- Born: 9 July 1957 (age 68) Iran
- Genres: Pop, playback singing
- Occupations: Singer, actor, presenter
- Instrument: Vocals
- Years active: 1973–present

= Mohammed Ali Shehki =

Mohammed Ali Shehki (born 9 July 1957) is a Pakistani playback singer. Shehki emerged on the music scene in the 1970s with his originally composed and written songs, with a touch of Persian music. He later earned a name for himself in Pakistani pop music and as a playback singer.

He represented Pakistan at the 1985 ABU Popular Song Contest.

==Early life and education==
Though Shehki is Persian by origin, he has been living in Pakistan as a Pakistani national for most of his life. His family name 'Shehki' comes from his Iranian father, who used to work at the Iranian Consulate in Karachi. His father married a half-Iranian, half-Pashtun woman living in Karachi at the time.

He studied engineering at the NED University of Engineering and Technology, Karachi, Pakistan, and graduated from there in 1981. Later, he made a career in aviation. Due to his originality, Shehki is the first ever pop singer to receive national awards for consecutive years by Pakistan Television Corporation (PTV), film, and other national and international awards and recognitions.

==Music career==
Shehki's passion for music took him to the forefront of the Pakistani show business. In 1973, Shehki was among many boys and girls who participated in an audition that Sohail Rana, a well-known Pakistani film and television music composer, conducted for the state-run PTV's Karachi television station. Shehki became Sohail Rana’s first choice after gaining the top position in that audition.

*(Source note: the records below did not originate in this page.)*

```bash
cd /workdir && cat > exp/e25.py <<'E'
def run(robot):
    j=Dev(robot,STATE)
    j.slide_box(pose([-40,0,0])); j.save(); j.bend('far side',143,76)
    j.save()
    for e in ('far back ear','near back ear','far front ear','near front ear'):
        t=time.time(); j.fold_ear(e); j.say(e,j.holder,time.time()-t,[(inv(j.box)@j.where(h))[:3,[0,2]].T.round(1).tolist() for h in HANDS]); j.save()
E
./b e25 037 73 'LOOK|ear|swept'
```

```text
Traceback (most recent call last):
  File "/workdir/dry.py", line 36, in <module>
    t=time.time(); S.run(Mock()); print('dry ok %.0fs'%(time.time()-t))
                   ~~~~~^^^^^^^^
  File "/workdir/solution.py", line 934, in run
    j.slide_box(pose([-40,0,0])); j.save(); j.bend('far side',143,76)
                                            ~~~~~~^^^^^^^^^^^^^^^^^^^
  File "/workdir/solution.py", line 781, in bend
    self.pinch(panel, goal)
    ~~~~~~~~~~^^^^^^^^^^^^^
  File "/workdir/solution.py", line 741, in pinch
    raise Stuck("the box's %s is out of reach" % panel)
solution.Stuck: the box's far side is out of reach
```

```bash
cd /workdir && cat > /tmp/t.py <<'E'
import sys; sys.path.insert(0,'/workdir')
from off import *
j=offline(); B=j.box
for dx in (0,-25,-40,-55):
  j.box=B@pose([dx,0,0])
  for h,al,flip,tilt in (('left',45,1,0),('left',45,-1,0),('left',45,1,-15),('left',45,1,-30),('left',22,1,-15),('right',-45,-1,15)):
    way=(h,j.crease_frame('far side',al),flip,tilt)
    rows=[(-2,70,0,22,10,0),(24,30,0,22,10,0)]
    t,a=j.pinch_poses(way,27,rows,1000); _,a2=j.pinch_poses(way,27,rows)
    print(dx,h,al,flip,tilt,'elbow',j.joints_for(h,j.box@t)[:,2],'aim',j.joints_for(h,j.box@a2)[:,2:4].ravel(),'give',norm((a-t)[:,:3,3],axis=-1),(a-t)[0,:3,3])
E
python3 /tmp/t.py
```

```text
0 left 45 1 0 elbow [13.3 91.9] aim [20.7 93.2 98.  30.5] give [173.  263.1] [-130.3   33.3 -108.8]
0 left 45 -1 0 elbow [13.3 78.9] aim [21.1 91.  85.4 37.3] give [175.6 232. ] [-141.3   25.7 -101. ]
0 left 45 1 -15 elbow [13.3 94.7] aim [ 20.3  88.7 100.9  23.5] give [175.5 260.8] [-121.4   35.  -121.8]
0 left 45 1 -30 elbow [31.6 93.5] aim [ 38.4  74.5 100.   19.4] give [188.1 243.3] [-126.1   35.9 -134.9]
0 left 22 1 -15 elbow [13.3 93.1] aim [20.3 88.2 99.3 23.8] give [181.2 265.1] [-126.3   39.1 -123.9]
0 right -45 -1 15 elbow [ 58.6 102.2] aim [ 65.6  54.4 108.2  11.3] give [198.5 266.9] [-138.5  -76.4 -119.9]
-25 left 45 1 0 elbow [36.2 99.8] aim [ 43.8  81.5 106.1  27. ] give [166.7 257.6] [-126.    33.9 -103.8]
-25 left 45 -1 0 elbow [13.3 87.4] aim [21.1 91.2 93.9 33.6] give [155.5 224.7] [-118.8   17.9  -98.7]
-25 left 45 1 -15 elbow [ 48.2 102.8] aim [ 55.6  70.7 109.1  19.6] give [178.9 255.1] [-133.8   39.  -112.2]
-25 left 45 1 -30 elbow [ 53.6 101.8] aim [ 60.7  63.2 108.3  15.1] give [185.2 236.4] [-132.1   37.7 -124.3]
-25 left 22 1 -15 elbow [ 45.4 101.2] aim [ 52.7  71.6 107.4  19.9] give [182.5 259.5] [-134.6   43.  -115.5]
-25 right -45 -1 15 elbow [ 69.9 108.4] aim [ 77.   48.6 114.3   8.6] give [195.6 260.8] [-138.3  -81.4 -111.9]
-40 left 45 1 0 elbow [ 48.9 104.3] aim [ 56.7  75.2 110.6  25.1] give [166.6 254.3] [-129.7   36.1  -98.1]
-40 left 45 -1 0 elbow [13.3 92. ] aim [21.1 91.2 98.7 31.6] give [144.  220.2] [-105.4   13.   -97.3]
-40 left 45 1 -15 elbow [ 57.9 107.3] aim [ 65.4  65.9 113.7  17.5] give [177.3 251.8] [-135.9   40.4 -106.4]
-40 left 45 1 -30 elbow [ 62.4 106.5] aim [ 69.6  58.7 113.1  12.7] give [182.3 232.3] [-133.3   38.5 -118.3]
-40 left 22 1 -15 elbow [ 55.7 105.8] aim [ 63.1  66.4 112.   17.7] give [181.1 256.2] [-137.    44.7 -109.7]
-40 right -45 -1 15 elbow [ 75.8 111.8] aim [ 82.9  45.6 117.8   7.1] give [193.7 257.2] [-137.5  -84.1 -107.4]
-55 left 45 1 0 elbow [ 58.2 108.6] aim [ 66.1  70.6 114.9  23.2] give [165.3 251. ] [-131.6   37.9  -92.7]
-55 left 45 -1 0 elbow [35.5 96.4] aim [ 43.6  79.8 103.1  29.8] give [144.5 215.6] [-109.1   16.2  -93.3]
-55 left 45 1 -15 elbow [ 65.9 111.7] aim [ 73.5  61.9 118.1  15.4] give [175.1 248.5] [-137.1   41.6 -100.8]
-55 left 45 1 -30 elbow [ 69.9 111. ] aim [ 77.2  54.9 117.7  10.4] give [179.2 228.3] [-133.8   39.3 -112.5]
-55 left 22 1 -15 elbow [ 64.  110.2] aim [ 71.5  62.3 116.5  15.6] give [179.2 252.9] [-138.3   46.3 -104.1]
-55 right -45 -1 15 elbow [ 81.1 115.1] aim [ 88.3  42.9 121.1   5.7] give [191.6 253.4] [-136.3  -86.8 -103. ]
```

Shehki's debut song was ‘Sambhal, sambhal kar chalna hai.’ The music composer was Sohail Rana, the song was live telecast as an introduction by Karachi television station's program, 'Naghma Zaar'. Then the first full song "Mere pyaar ke tu sung sung میرے پیار کے تو سنگ سنگ" by TV music composer Niaz Ahmed and producer Ghazanfar Ali. Blessed with a good, strong voice and trained in the basics of music by his ustad Habib Ahmed Khan, and then Sohail Rana, Shehki soon gained public recognition. He lent his voice to Sehba Akhtar’s national song (quomi naghma), ‘Mein bhee Pakistan hoon, tu bhee Pakistan hay میں بھی پاکستان ہوں تو بھی پاکستان ہے.’ a big hit of the time, and 'Aye Watan Tere Betay Hain' by music composer Sohail Rana.

After doing a five years stint as a main feature in PTV Program "Jharney", produced by Shoaib Mansoor, he ended up as a highly popular artist, with many hits like "Meri Ankhon se iss dunya ko dekho, phir jo chaho tau chali janaمیری آنکھوں سے اس دنیا کو دیکھو پھر چاہو تو چلی جانا ", "Tumse bicharker", "Nazaray" and several other hit songs. He teamed up with Sultana Siddiqui doing a regular quarterly PTV show Dhanak as a singer and presenter. Then with Sahira Kazimi in PTV show Rang Tarang again for a long span of time. From that show, he piled up his hit songs like "Mere Bachpan Ke Din, Kitnay Achay thay Din" and "Ye Pehli Pehli Barish".

He appeared with famous folk singer Allan Fakir to record this folk song, ‘Teray ishq mein jo doob gaya, Allah, Allah kar bhaiyya". "Ham Raat Bohat Roi" written by the poet Ibn-e-Insha again earned him the national award as the best singer. Due to his origin and fluency in Persian language, he did all Persian poetry programs on PTV of Allama Iqbal with its true essence. His numerous film songs are still remembered fondly, especially songs composed by Indian composer Babul Bose for film "Raaz".

In Pakistani TV film Shorr with actress Babra Sharif, written and directed by Ghazanfar Ali, Shehki, besides playing the lead, also did the music score and film songs.

==Acting career==
In his film career, he acted in a total of 9 films, his films achieved some success at the box office, but the industry was already on the decline, so he left films. His films are Dekh Tamasha (Piyar do ya maardo), Choron ka Badshah (1988 film) celebrated platinum jubilee, Son of Andata (1987), Zor Awar, Sonia, Guide, Wachan, TV film Shorr.